The railroad played a major role in forging the history of many countries including the United States of America. The railroad began to bring people to places that before then where only accessed by weeks of dangerous travel over harsh and deadly terrain. The industrial revolution had ushered in a completely new era. The new era was one of mass production, supply and demand, and new requirements of industry. The growth of industry had created new demands for transit, trade, and more robust supply lines. The railroad boom across the U.S. had spread and proceeded to grow the economy quickly therefore, many people began using the rail roads just as quickly. The rail market continued to grow and by the 1860’s all major cities within the United States were connected by rail.
Spearman, Frank H. "The First Transcontinental Railroad." Harper's Monthly Magazine, Volume 109 2011: 711-20. Web. 29 Sept. 2013. .
Farmers began to cultivate vast areas of needed crops such as wheat, cotton, and even corn. Document D shows a picture of The Wheat Harvest in 1880, with men on earlier tractors and over 20-30 horses pulling the tractor along the long and wide fields of wheat. As farmers started to accumilate their goods, they needed to be able to transfer the goods across states, maybe from Illinios to Kansas, or Cheyenne to Ohmaha. Some farmers chose to use cattle trails to transport their goods.
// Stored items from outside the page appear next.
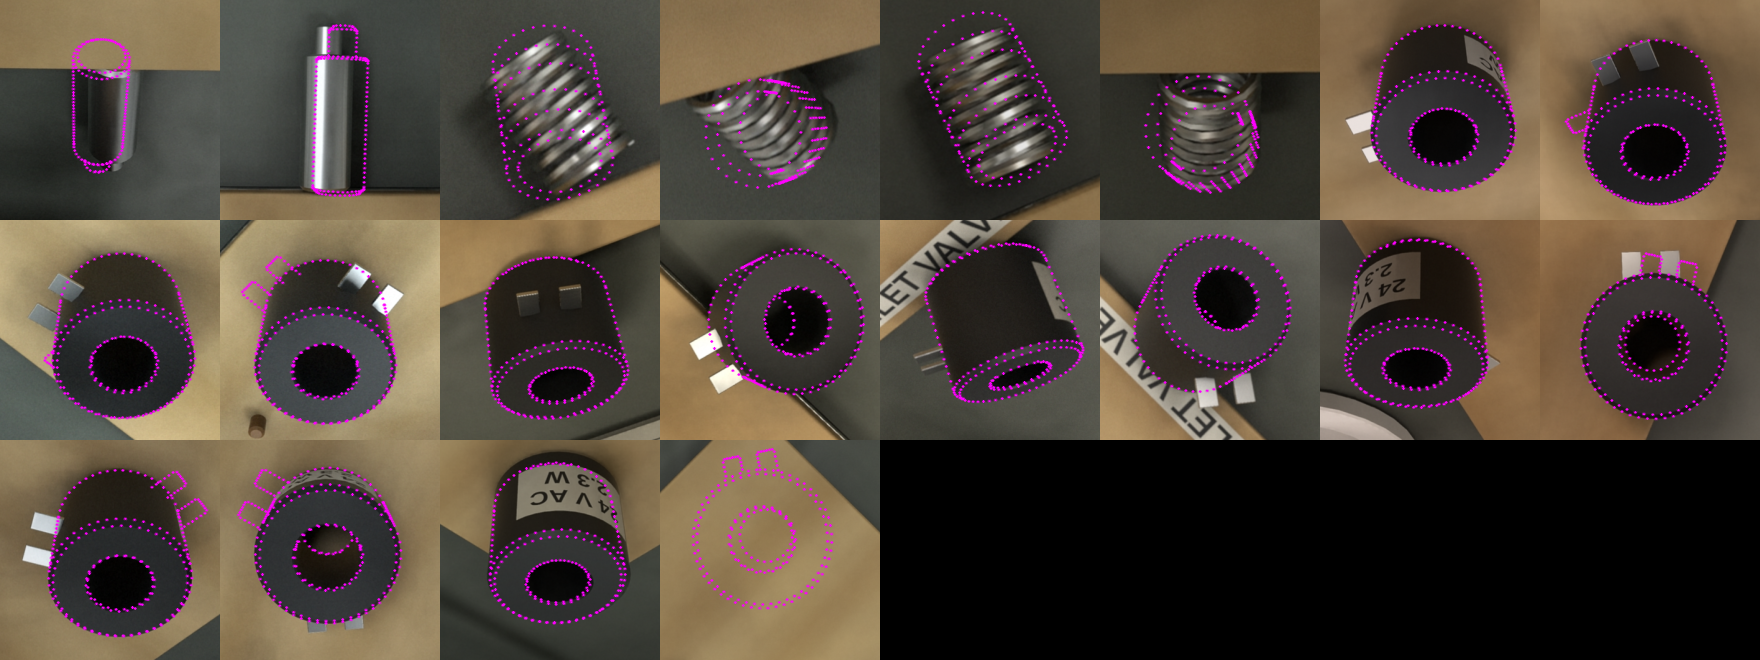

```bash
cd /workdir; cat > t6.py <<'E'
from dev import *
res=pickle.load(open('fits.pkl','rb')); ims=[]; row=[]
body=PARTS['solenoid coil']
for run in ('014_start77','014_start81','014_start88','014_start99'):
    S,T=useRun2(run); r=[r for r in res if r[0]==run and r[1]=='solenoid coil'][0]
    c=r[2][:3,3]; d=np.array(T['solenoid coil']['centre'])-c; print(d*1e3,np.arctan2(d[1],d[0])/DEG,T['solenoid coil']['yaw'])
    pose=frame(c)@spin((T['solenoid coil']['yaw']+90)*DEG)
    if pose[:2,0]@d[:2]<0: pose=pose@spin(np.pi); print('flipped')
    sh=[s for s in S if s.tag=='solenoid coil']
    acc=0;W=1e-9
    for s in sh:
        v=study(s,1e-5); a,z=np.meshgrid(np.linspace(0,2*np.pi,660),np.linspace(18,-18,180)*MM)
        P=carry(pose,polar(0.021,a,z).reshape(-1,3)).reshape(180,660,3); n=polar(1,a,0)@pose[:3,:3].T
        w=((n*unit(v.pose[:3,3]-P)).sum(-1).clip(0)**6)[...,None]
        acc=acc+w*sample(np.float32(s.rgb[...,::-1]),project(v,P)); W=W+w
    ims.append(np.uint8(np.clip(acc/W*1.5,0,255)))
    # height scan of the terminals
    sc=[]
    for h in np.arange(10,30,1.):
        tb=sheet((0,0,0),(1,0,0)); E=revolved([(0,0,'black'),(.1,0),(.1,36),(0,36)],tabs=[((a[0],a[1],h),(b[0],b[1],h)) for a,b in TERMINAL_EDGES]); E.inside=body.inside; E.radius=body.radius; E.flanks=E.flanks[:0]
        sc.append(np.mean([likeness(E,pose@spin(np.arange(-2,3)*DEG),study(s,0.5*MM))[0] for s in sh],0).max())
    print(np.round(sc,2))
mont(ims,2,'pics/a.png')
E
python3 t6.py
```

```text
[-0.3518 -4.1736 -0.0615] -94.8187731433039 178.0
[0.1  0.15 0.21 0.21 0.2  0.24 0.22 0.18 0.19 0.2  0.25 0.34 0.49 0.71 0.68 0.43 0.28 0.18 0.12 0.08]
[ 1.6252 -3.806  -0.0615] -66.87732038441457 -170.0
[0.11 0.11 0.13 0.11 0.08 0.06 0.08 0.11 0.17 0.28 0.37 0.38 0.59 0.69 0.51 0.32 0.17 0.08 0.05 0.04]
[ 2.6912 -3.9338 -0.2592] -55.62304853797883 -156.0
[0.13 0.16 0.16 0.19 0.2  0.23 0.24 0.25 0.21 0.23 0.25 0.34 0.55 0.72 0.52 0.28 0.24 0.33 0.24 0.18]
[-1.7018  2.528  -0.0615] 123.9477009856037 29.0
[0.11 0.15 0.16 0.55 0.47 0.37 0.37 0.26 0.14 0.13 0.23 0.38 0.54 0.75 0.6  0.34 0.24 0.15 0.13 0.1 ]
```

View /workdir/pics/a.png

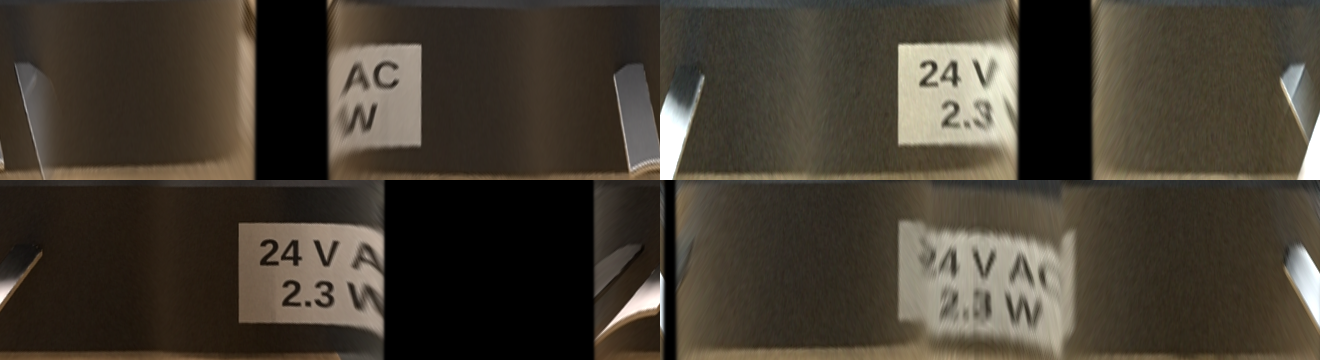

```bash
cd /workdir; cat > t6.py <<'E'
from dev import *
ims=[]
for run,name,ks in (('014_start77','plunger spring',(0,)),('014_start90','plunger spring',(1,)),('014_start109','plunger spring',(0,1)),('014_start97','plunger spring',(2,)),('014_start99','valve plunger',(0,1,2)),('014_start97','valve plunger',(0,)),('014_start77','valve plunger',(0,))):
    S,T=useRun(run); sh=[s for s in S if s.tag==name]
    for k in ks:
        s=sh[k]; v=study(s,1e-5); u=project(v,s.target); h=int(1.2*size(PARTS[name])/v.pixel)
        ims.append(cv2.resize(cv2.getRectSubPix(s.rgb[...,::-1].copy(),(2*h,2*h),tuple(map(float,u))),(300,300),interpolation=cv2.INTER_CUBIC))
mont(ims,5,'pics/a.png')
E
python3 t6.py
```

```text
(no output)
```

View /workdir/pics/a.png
Document B demonstrates a good mapping of the major railroads in 1870 and 1890. Although cattle trails weren't used in 1890, this document shows the existent of several cattle trails leading into Chyenne, San Antonio, Kansas City and other towns nearby the named ones in 1870. So, farmers began to transport their goods by railroads, which were publically used in Germany by 1550 and migrated to the United States with the help of Colonel John Stevens in 1826. In 1890, railroads expanded not only from California, Nebraska, Utah, Wyoming and Nevada, but up along to Washington, Montana, Michigan, down to New Mexico and Arizona as well. Eastern States such as New Jersey, Tennesse, Virginia and many others were filled with existing railroads prior to 1870, as Colonel John Stevens started out his railroad revolutionzing movement in New Jersey in 1815.